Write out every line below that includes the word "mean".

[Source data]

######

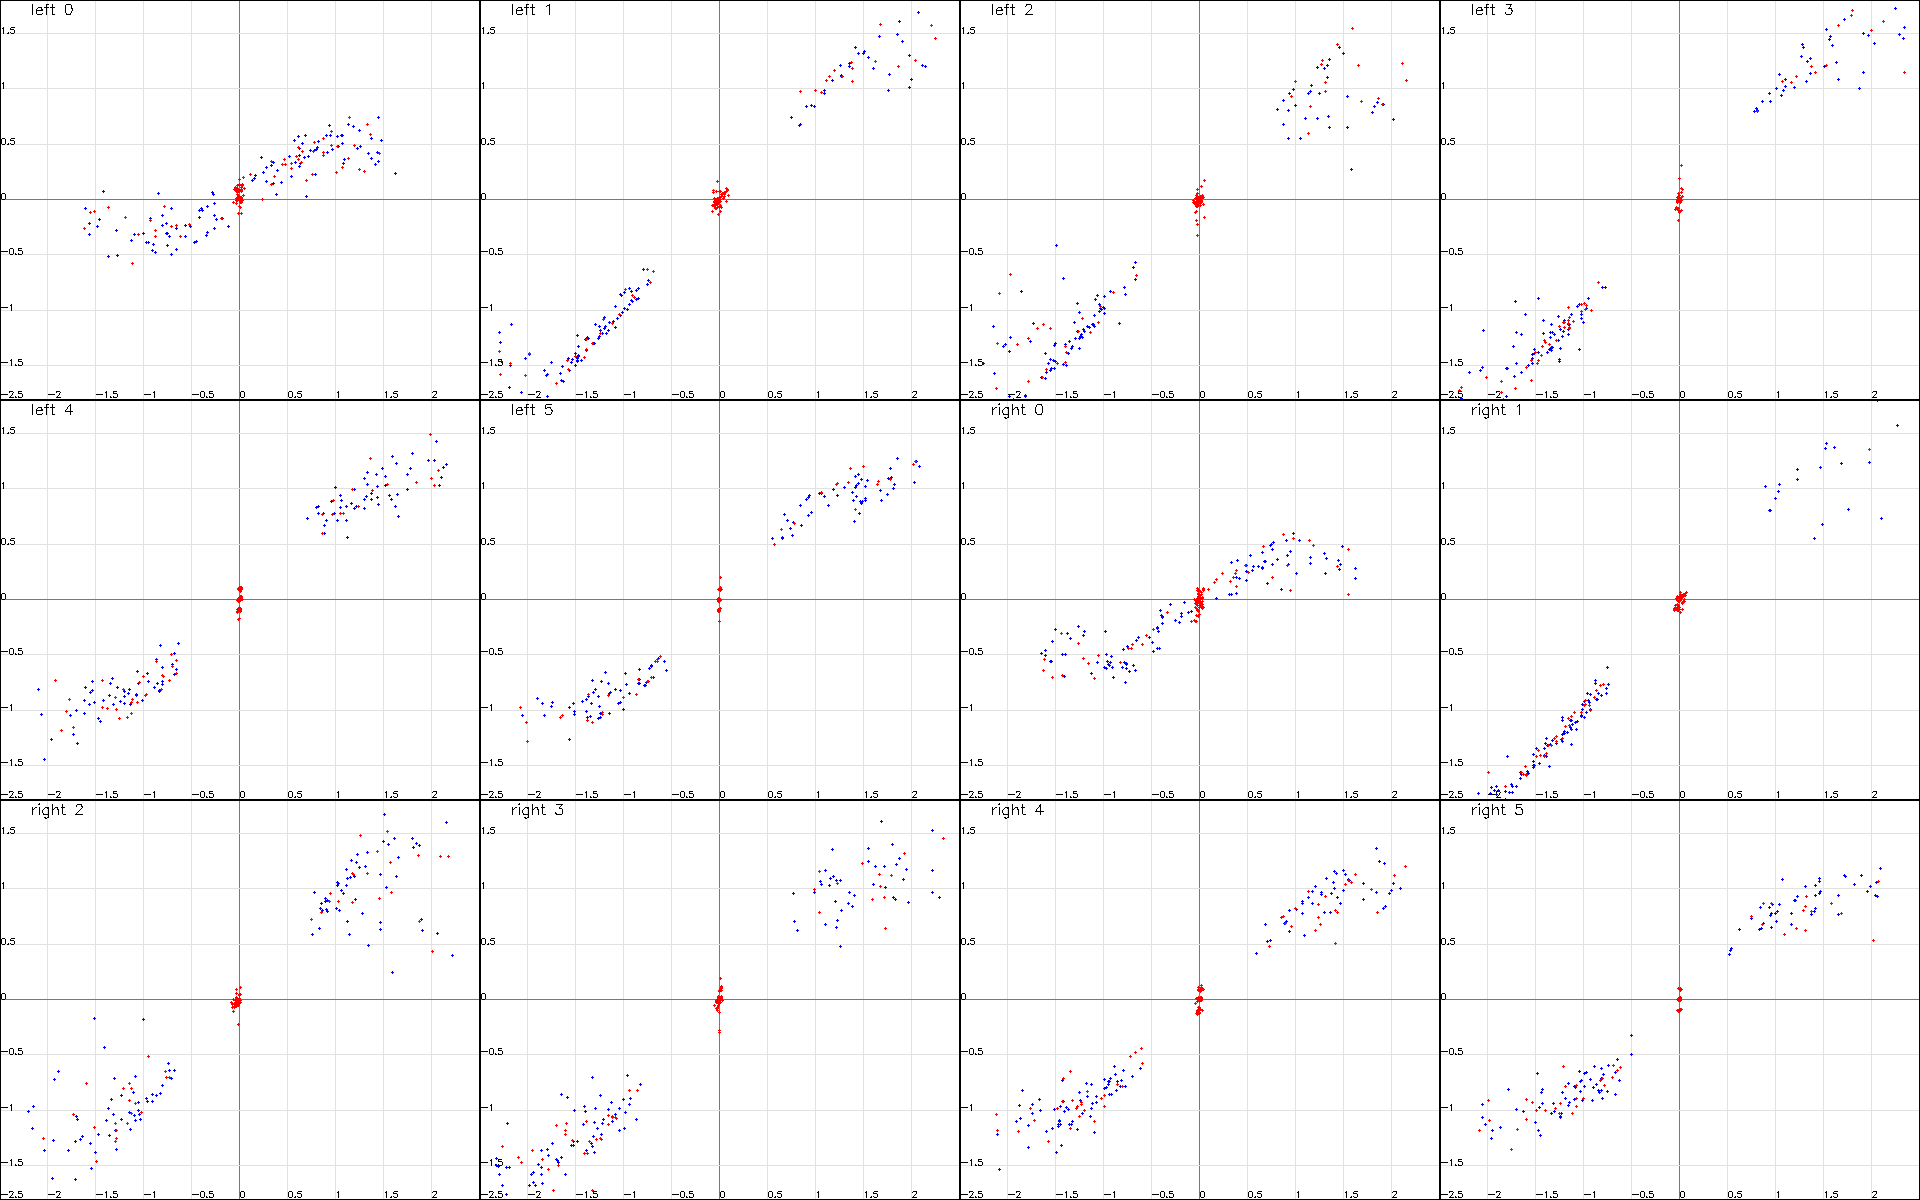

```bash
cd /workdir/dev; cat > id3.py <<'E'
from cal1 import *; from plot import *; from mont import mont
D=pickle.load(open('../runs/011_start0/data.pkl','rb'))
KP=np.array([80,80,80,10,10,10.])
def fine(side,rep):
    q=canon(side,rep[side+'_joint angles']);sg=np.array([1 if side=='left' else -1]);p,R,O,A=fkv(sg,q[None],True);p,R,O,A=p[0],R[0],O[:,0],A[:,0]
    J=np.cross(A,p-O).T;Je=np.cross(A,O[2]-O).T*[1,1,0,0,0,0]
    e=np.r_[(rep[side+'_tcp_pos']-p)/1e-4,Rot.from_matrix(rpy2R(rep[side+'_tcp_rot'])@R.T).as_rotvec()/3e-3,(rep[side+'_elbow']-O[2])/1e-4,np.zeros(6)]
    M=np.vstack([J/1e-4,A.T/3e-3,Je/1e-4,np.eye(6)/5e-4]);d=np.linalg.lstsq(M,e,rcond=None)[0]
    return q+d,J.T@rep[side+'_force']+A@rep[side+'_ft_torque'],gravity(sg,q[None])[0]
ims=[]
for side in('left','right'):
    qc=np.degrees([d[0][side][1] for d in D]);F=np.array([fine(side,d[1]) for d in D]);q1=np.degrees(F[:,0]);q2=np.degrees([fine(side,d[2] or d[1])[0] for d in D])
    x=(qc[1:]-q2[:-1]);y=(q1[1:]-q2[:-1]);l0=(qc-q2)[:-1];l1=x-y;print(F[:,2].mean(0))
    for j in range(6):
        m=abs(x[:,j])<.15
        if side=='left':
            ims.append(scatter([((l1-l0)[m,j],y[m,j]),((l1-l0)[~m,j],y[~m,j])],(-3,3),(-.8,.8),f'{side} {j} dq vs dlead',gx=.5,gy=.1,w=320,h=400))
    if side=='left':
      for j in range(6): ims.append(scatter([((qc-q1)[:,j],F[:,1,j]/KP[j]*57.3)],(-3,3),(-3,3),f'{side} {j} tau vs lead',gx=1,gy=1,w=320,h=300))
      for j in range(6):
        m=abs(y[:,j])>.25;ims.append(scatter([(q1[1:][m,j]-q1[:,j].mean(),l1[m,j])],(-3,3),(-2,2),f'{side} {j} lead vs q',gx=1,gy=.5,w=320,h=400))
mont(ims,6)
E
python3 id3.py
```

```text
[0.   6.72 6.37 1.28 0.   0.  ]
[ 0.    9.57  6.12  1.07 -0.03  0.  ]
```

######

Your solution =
    x=(qc[1:]-q2[:-1]);y=(q1[1:]-q2[:-1]);l0=(qc-q2)[:-1];l1=x-y;print(F[:,2].mean(0))
        m=abs(y[:,j])>.25;ims.append(scatter([(q1[1:][m,j]-q1[:,j].mean(),l1[m,j])],(-3,3),(-2,2),f'{side} {j} lead vs q',gx=1,gy=.5,w=320,h=400))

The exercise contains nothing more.